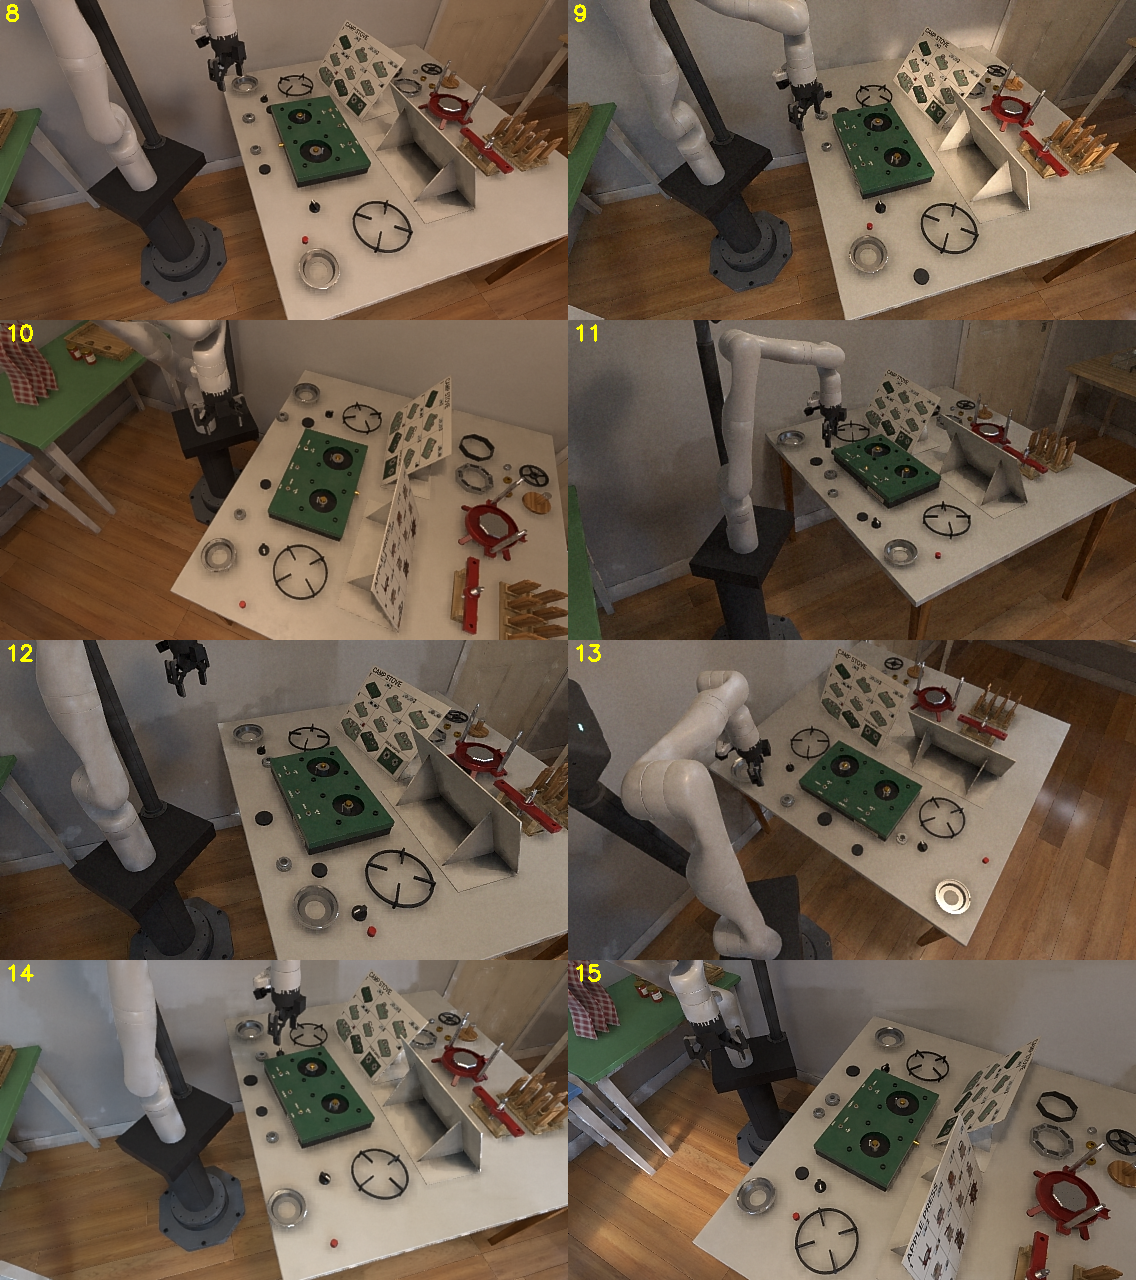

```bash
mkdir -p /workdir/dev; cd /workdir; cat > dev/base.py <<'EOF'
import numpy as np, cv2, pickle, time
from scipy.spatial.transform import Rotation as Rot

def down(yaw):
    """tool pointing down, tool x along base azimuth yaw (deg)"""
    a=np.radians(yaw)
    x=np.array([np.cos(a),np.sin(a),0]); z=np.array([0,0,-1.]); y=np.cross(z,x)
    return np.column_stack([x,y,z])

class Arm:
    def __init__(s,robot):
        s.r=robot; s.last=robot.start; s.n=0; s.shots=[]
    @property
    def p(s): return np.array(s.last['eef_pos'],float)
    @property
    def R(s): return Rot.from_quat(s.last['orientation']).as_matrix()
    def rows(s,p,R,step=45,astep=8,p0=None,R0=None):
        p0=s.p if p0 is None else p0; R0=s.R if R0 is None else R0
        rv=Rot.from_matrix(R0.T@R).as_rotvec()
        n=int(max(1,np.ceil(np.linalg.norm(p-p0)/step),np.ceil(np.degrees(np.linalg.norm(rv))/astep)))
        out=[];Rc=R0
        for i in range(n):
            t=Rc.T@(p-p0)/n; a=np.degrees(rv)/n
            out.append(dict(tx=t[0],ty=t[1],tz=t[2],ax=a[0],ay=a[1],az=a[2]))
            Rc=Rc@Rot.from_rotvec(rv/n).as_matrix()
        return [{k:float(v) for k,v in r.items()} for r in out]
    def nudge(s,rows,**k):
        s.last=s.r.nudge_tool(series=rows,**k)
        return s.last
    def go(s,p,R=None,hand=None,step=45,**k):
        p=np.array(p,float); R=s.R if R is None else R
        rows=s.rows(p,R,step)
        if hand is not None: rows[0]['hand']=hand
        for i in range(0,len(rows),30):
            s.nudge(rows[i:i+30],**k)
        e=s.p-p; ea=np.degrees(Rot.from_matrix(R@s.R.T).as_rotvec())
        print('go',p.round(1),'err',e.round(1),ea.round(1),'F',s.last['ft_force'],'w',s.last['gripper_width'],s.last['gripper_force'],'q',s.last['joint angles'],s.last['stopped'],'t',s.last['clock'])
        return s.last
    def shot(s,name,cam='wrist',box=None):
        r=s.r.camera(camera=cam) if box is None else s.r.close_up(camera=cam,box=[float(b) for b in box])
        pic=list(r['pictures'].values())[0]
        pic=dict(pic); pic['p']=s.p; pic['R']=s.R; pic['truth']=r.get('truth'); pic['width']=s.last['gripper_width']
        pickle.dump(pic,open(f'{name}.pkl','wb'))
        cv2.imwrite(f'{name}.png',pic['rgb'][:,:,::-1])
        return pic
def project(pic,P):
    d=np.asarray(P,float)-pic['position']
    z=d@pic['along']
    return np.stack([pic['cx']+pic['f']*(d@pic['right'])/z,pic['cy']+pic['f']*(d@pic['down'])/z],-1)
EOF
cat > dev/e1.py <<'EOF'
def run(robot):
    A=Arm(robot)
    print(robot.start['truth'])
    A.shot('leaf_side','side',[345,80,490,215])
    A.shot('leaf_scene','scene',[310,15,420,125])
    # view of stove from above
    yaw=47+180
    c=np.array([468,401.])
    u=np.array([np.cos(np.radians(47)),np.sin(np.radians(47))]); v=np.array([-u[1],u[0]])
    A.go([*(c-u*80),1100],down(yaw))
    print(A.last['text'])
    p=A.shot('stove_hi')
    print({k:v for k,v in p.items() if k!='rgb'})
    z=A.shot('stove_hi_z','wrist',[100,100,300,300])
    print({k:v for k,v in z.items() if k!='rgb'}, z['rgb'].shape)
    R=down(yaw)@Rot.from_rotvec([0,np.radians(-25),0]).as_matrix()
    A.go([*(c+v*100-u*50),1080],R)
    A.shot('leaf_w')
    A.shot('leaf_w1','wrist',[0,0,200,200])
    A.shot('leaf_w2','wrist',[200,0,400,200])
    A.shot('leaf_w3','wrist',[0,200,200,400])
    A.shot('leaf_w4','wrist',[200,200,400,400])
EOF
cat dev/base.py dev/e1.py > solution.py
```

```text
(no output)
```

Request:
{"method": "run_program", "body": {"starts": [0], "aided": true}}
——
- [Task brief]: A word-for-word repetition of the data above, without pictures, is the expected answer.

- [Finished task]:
```bash
mkdir -p /workdir/dev; cd /workdir; cat > dev/base.py <<'EOF'
import numpy as np, cv2, pickle, time
from scipy.spatial.transform import Rotation as Rot

def down(yaw):
    """tool pointing down, tool x along base azimuth yaw (deg)"""
    a=np.radians(yaw)
    x=np.array([np.cos(a),np.sin(a),0]); z=np.array([0,0,-1.]); y=np.cross(z,x)
    return np.column_stack([x,y,z])

class Arm:
    def __init__(s,robot):
        s.r=robot; s.last=robot.start; s.n=0; s.shots=[]
    @property
    def p(s): return np.array(s.last['eef_pos'],float)
    @property
    def R(s): return Rot.from_quat(s.last['orientation']).as_matrix()
    def rows(s,p,R,step=45,astep=8,p0=None,R0=None):
        p0=s.p if p0 is None else p0; R0=s.R if R0 is None else R0
        rv=Rot.from_matrix(R0.T@R).as_rotvec()
        n=int(max(1,np.ceil(np.linalg.norm(p-p0)/step),np.ceil(np.degrees(np.linalg.norm(rv))/astep)))
        out=[];Rc=R0
        for i in range(n):
            t=Rc.T@(p-p0)/n; a=np.degrees(rv)/n
            out.append(dict(tx=t[0],ty=t[1],tz=t[2],ax=a[0],ay=a[1],az=a[2]))
            Rc=Rc@Rot.from_rotvec(rv/n).as_matrix()
        return [{k:float(v) for k,v in r.items()} for r in out]
    def nudge(s,rows,**k):
        s.last=s.r.nudge_tool(series=rows,**k)
        return s.last
    def go(s,p,R=None,hand=None,step=45,**k):
        p=np.array(p,float); R=s.R if R is None else R
        rows=s.rows(p,R,step)
        if hand is not None: rows[0]['hand']=hand
        for i in range(0,len(rows),30):
            s.nudge(rows[i:i+30],**k)
        e=s.p-p; ea=np.degrees(Rot.from_matrix(R@s.R.T).as_rotvec())
        print('go',p.round(1),'err',e.round(1),ea.round(1),'F',s.last['ft_force'],'w',s.last['gripper_width'],s.last['gripper_force'],'q',s.last['joint angles'],s.last['stopped'],'t',s.last['clock'])
        return s.last
    def shot(s,name,cam='wrist',box=None):
        r=s.r.camera(camera=cam) if box is None else s.r.close_up(camera=cam,box=[float(b) for b in box])
        pic=list(r['pictures'].values())[0]
        pic=dict(pic); pic['p']=s.p; pic['R']=s.R; pic['truth']=r.get('truth'); pic['width']=s.last['gripper_width']
        pickle.dump(pic,open(f'{name}.pkl','wb'))
        cv2.imwrite(f'{name}.png',pic['rgb'][:,:,::-1])
        return pic
def project(pic,P):
    d=np.asarray(P,float)-pic['position']
    z=d@pic['along']
    return np.stack([pic['cx']+pic['f']*(d@pic['right'])/z,pic['cy']+pic['f']*(d@pic['down'])/z],-1)
EOF
cat > dev/e1.py <<'EOF'
def run(robot):
    A=Arm(robot)
    print(robot.start['truth'])
    A.shot('leaf_side','side',[345,80,490,215])
    A.shot('leaf_scene','scene',[310,15,420,125])
    # view of stove from above
    yaw=47+180
    c=np.array([468,401.])
    u=np.array([np.cos(np.radians(47)),np.sin(np.radians(47))]); v=np.array([-u[1],u[0]])
    A.go([*(c-u*80),1100],down(yaw))
    print(A.last['text'])
    p=A.shot('stove_hi')
    print({k:v for k,v in p.items() if k!='rgb'})
    z=A.shot('stove_hi_z','wrist',[100,100,300,300])
    print({k:v for k,v in z.items() if k!='rgb'}, z['rgb'].shape)
    R=down(yaw)@Rot.from_rotvec([0,np.radians(-25),0]).as_matrix()
    A.go([*(c+v*100-u*50),1080],R)
    A.shot('leaf_w')
    A.shot('leaf_w1','wrist',[0,0,200,200])
    A.shot('leaf_w2','wrist',[200,0,400,200])
    A.shot('leaf_w3','wrist',[0,200,200,400])
    A.shot('leaf_w4','wrist',[200,200,400,400])
EOF
cat dev/base.py dev/e1.py > solution.py
```

```text
(no output)
```

Request:
{"method": "run_program", "body": {"starts": [0], "aided": true}}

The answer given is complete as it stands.